A lack of trust instilled due to low quality images or videos


An unbalanced sense of value provided measured against the paywall

First impressions are everything. Particularly in the highly competitive fitness app space. If user’s do not trust your brand from the start, getting them to give you a second chance will be an arduous battle. One that we would rather avoid in the first place.


Replacing Ego with Empathy

Our users trust us to know them. It’s not enough to create a product and rely on marketing to drive engagement. UX design requires a deep level of understanding and perspective in order to successfully curate a truly rewarding experience. To achieve this level of understanding, we replace our egos with empathy.
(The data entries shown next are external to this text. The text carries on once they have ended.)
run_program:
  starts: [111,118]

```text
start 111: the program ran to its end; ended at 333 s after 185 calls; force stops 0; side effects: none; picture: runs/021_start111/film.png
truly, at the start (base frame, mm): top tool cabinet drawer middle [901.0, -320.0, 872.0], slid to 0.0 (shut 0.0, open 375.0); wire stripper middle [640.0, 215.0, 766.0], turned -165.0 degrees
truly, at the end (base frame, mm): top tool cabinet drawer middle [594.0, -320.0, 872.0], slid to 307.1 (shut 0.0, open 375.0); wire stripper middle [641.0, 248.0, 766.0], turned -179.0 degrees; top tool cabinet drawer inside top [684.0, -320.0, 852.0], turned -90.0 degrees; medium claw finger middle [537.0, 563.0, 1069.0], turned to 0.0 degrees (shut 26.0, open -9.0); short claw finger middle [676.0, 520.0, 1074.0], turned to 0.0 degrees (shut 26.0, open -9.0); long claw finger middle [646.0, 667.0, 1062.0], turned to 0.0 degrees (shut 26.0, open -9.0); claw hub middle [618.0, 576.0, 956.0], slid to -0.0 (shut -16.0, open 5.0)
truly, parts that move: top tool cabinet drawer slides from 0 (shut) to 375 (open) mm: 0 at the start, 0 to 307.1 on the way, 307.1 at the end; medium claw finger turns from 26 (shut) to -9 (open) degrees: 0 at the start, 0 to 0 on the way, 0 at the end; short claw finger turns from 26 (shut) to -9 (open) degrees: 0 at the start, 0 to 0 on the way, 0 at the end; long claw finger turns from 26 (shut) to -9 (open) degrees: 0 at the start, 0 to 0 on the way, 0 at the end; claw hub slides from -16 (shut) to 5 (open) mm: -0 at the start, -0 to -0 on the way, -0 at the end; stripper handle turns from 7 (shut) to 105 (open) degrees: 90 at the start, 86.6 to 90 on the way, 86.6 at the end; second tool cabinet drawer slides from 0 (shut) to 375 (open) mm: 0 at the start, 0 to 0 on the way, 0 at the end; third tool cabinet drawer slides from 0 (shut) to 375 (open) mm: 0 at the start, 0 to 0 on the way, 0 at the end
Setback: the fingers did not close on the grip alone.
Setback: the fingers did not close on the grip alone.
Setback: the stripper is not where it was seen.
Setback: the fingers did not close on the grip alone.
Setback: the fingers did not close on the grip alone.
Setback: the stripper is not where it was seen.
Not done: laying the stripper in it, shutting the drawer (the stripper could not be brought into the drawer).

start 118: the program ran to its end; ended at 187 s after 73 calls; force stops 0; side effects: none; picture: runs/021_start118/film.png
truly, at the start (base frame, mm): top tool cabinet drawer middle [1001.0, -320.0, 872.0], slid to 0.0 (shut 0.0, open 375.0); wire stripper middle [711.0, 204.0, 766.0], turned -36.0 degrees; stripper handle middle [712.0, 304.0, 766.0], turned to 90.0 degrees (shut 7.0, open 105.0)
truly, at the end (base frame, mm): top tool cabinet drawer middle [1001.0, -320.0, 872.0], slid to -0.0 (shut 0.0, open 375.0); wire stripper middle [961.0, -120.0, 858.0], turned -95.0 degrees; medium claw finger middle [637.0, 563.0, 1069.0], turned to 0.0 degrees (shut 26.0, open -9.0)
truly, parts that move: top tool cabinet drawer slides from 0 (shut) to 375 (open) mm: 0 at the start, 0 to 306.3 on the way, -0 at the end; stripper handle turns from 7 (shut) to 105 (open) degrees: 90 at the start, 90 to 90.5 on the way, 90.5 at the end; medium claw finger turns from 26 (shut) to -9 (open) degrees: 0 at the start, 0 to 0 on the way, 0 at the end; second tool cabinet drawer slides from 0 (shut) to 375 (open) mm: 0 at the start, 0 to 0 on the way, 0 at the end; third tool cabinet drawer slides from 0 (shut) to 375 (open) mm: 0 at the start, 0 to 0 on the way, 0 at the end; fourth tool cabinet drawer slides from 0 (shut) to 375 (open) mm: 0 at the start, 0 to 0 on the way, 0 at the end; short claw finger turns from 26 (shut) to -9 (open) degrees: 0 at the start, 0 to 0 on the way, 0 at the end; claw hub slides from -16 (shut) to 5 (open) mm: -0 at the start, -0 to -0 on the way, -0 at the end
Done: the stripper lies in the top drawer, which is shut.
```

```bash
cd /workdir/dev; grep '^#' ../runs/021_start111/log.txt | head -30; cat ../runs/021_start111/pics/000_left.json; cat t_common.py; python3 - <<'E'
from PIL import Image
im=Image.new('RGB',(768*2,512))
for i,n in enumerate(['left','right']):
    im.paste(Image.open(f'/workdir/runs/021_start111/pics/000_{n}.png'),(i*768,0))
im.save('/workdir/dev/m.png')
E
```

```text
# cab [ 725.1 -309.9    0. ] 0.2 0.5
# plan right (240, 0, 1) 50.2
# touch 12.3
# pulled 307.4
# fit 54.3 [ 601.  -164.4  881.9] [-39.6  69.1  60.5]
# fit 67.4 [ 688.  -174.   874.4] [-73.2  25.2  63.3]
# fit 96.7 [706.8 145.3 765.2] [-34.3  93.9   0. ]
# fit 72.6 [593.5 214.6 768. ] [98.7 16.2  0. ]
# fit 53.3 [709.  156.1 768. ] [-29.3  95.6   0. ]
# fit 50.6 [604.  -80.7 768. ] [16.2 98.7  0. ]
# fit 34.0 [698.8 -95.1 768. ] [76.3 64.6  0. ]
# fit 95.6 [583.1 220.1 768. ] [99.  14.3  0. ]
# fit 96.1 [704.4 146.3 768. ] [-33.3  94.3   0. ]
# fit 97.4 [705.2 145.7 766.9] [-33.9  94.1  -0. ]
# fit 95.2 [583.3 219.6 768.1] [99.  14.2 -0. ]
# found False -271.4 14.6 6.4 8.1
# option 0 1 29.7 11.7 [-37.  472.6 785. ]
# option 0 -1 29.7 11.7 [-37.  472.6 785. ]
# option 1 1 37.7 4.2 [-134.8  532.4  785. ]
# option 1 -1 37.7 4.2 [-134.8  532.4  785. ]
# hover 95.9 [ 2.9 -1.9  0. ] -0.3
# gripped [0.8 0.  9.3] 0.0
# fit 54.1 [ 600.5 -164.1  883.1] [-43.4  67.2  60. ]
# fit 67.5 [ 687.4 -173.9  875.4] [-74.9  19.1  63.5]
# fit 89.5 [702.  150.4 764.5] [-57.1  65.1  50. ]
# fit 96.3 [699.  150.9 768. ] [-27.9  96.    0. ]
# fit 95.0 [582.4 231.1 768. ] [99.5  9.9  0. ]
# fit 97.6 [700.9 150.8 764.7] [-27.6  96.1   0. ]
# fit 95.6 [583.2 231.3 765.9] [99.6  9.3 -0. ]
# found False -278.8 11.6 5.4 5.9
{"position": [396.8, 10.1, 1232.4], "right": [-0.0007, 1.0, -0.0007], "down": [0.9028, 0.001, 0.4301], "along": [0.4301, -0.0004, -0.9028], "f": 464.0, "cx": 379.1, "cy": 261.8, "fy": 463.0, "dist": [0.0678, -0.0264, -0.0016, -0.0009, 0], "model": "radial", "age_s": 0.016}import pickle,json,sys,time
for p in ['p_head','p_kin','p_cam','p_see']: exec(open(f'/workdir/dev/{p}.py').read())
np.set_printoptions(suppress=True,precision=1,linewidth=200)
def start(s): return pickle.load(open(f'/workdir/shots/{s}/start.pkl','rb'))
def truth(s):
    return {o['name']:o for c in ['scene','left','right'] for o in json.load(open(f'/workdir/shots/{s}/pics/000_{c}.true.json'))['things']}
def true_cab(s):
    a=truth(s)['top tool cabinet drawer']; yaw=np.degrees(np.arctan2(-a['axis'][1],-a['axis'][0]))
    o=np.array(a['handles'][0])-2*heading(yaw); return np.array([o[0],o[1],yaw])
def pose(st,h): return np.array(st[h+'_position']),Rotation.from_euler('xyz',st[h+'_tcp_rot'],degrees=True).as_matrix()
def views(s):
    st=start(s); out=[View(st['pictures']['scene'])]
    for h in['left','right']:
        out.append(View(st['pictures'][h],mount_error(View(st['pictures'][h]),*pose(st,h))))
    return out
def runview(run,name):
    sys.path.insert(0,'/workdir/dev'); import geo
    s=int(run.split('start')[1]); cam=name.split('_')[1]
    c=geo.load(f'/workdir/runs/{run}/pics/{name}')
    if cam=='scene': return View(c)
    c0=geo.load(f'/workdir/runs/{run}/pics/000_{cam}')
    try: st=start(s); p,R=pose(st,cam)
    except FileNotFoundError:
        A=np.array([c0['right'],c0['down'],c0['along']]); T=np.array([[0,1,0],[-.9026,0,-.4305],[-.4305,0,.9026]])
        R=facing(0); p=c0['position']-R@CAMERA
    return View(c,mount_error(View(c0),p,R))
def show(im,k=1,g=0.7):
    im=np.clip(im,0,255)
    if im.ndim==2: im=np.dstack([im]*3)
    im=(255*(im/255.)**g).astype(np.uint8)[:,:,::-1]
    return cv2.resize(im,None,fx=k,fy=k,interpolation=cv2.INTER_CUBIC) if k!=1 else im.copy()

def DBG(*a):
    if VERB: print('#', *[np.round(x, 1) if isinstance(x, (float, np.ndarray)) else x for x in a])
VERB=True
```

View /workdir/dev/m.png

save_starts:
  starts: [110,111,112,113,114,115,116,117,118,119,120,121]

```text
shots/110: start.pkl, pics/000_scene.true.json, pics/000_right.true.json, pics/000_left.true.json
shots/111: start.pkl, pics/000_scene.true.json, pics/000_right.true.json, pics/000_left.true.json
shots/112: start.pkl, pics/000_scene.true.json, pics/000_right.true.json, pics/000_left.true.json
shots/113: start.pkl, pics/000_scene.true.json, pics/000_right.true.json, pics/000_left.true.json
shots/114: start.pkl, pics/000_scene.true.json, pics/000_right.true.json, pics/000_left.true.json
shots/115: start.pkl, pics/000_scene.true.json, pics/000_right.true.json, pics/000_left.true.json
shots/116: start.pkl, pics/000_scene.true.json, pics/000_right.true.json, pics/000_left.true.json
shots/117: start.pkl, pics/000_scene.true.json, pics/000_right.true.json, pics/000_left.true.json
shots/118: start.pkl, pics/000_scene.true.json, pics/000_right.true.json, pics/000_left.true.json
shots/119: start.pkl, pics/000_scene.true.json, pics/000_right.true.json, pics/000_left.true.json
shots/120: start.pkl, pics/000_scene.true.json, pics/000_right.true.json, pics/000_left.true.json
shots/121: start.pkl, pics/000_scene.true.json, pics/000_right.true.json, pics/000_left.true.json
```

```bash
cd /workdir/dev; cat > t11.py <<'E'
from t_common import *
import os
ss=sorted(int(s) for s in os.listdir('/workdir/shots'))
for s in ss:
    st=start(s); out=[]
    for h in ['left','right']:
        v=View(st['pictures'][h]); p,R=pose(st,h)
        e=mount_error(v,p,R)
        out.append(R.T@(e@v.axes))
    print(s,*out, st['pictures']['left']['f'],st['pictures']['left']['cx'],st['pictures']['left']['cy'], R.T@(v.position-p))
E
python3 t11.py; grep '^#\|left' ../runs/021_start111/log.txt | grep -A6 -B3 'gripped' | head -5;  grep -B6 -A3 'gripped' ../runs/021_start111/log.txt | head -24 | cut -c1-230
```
We began by aggregating data on user demographics, goals and ambitions, hesitations, and intrinsic motivators to help create user archetypes. Creating these personas allowed us to answer the question, Who are we designing for?

Creating personas helped frame the frustrations experienced by users on the training side of the app.

Fitness-Live has three distinct user personas, all with their own reasons for using the app. For the scope of this project we chose to focus on active users, the trainees, and passive users, the watchers, as these were the primary users involved in the booking flow.

Site & Journey Maps

Mapping Our Way Forward

With our user personas in mind, it was time to begin exploring the layout of the app and the paths users took when making decisions. Our initial hypothesis that users struggled with the interface flow was validated during our usability testing of the app’s current state. But now new questions arose:

Why wasn’t the app intuitive for users to navigate through?

Which mental models were users relying on when using our app?

We began by exploring the most frequently mentioned apps from our interviews and then followed it up by prospecting similar verticals that employ booking as a feature. What could we leverage from these apps to reduce the confusion felt by users?

By evaluating the aggregated data through journey mapping, we were able to better disseminate information amongst the team, providing everyone with a deeper understanding of user struggles.

Moreover, cataloging and grading the severity of problems uncovered helped us effectively communicate opportunities for improvement to our stakeholders.

journey map
affinity map

Figure 4: User Journey, Affinity Map, Personas

Insights & Problem Framing

When Users Disengage Early, You Lose

The themes mined from the data along with the perspective gained from our research methods led to the creation of our How Might We problem statements. Ultimately, we determined that Fitness-Live was losing user engagement too early in the purchase cycle.

The user interface did not follow best practices, leading users to struggle finding the information they required to make purchase decisions. Additionally, users cited low image and video quality as a reason for developing a sense of mistrust towards the professionalism and authenticity of the fitness platform.

Our analysis translated into the following problem statements, which we felt would best guide our future thinking and address the observed pain points.

How might we get users excited to book a session?

How might we make the app more intuitive for user navigation?

How might we better convey the quality of trainers?

How might we educate the users on the social aspects of the app?

Ideation: Purposeful Creativity

May I suggest a refill?
Vision / Discovery / Define / / Prototype / Conclusion


Idea Sparks and Sorting

For the first round of ideation, our team decided to return to our trusted sticky notes and rapidly brainstorm potential solutions to our newly defined problem statements. No idea or concept was off limits.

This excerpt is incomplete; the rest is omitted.